3. D'autre part, aux termes de l'article L. 344-2 du code de l'action sociale et des familles : " Les établissements et services d'accompagnement par le travail accueillent des personnes handicapées pour lesquelles la commission prévue à l'article L. 146-9 a constaté une capacité de travail réduite, dans des conditions définies par décret, et la nécessité d'un accompagnement médical, social et médico-social. Ils leur offrent des possibilités d'activités diverses à caractère professionnel, ainsi qu'un soutien médico-social et éducatif, en vue de favoriser leur épanouissement personnel et social. / () ". Il résulte en outre des articles

R. 243-1 et R. 243-3 du code de l'action sociale et des familles que sont orientées vers

les établissements et services d'aide par le travail les personnes handicapées ayant une capacité de travail inférieure à un tiers au sens de l'article R. 341-2 du code de la sécurité sociale, mais dont l'aptitude potentielle à travailler est suffisante pour justifier leur admission dans ces établissements et services, et que peuvent également l'être les personnes handicapées dont

la capacité de travail est supérieure, lorsque leur besoin d'un ou de plusieurs soutiens médicaux, éducatifs, sociaux, psychologiques le justifie et ne peut être satisfait par une orientation vers

le marché du travail.

4. Mme A, née le 25 novembre 1979, qui bénéficie d'une reconnaissance

de la qualité de travailleur handicapé, a été orientée vers le marché du travail par une décision de la commission des droits et de l'autonomie des personnes handicapées de l'Aube

du 23 mars 2023. Par la requête enregistrée sous le n° 2301659, elle conteste la décision implicite par laquelle cette commission a rejeté son recours administratif préalable obligatoire contre la décision du 23 mars 2024. Par la requête enregistrée sous le n°2302173, elle conteste la décision du 21 juillet 2023 par laquelle la commission des droits et de l'autonomie des personnes handicapées (CDAPH) a rejeté son recours administratif préalable formé à l'encontre de la décision du 23 mars 2023 lui attribuant une orientation professionnelle vers le marché du travail valable sans limitation de durée à compter de cette date. Il y a lieu de joindre ces deux requêtes pour y statuer par un même jugement.

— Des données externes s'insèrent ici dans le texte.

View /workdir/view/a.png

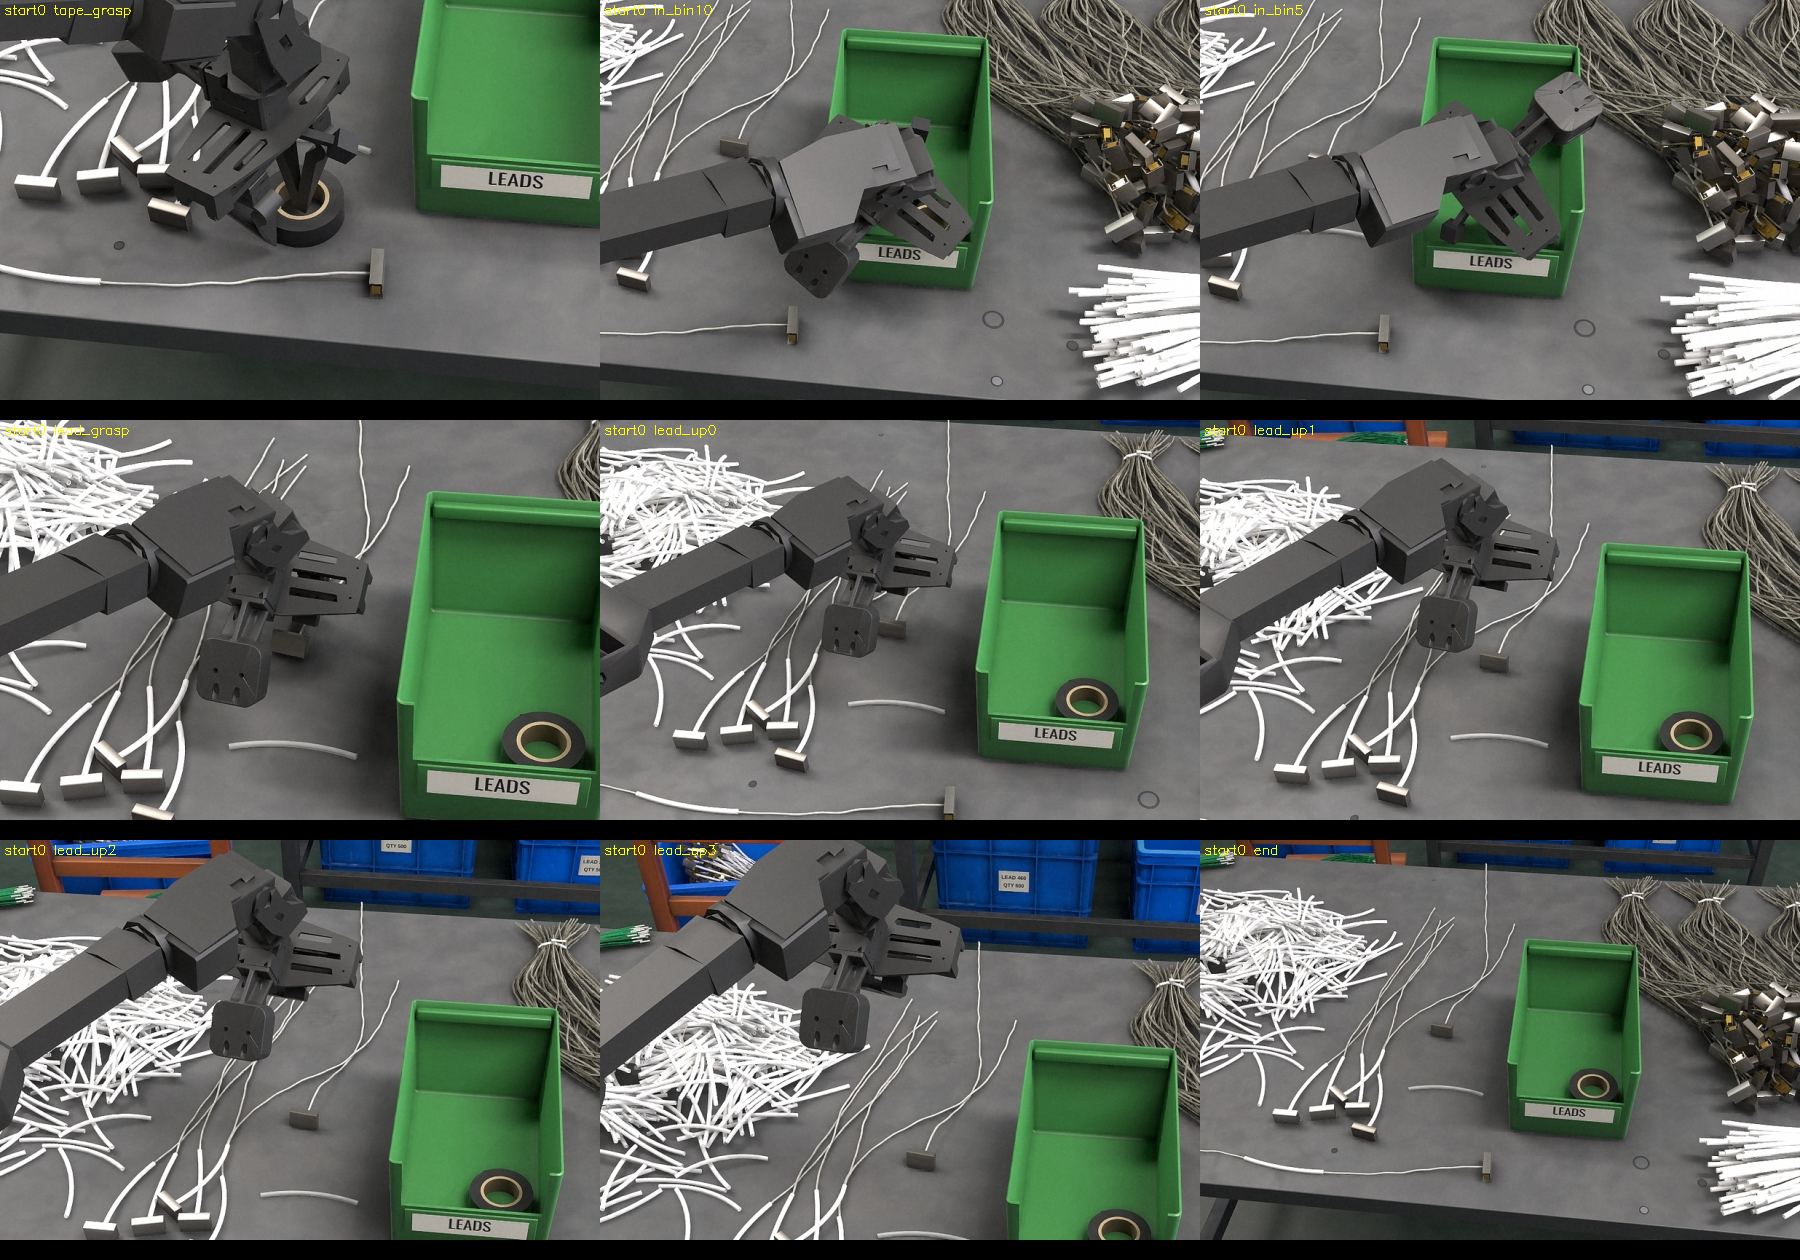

Sur les conclusions de la requête n°2301659 :

5. La décision explicite du 21 juillet 2023, intervenue en cours d'instance, s'est substituée à la décision implicite qui avait été opposée à Mme A. Par suite, les conclusions dirigées contre la décision implicite sont devenues sans objet, et il n'y a pas lieu d'y statuer.

Sur les conclusions de la requête n°2302173 :

6. La circonstance que Mme A ait bénéficié de la reconnaissance de la qualité de travailleur handicapé n'implique pas par elle-même son orientation professionnelle en Etablissement ou Service d'Aide par le Travail (ESAT). Si les documents médicaux qu'elle produit révèlent qu'elle souffre d'une lombalgie algique, aucune pièce du dossier ne permet d'établir que sa capacité de travail serait inférieure à un tiers au sens de l'article R. 341-2 du code de la sécurité sociale. Par suite, la requête n°2302173 doit être rejetée.

D E C I D E :

Article 1er : Il n'y a pas lieu de statuer sur la requête n°2301659.

Article 2 : La requête n°2302173 de Mme A est rejetée.

Article 3 : Le présent jugement sera notifié à Mme B A et à la maison départementale des personnes handicapées de l'Aube.

Rendu public par mise à disposition au greffe le 19 mars 2025.

Le magistrat désigné,

signé

A. DESCHAMPSLe greffier,

signé

A. PICOT

La République mande et ordonne à la ministre du travail, de la santé, des solidarités et des familles en ce qui la concerne ou à tous commissaires de justice à ce requis en ce qui concerne les voies de droit commun contre les parties privées, de pourvoir à l'exécution de la présente décision.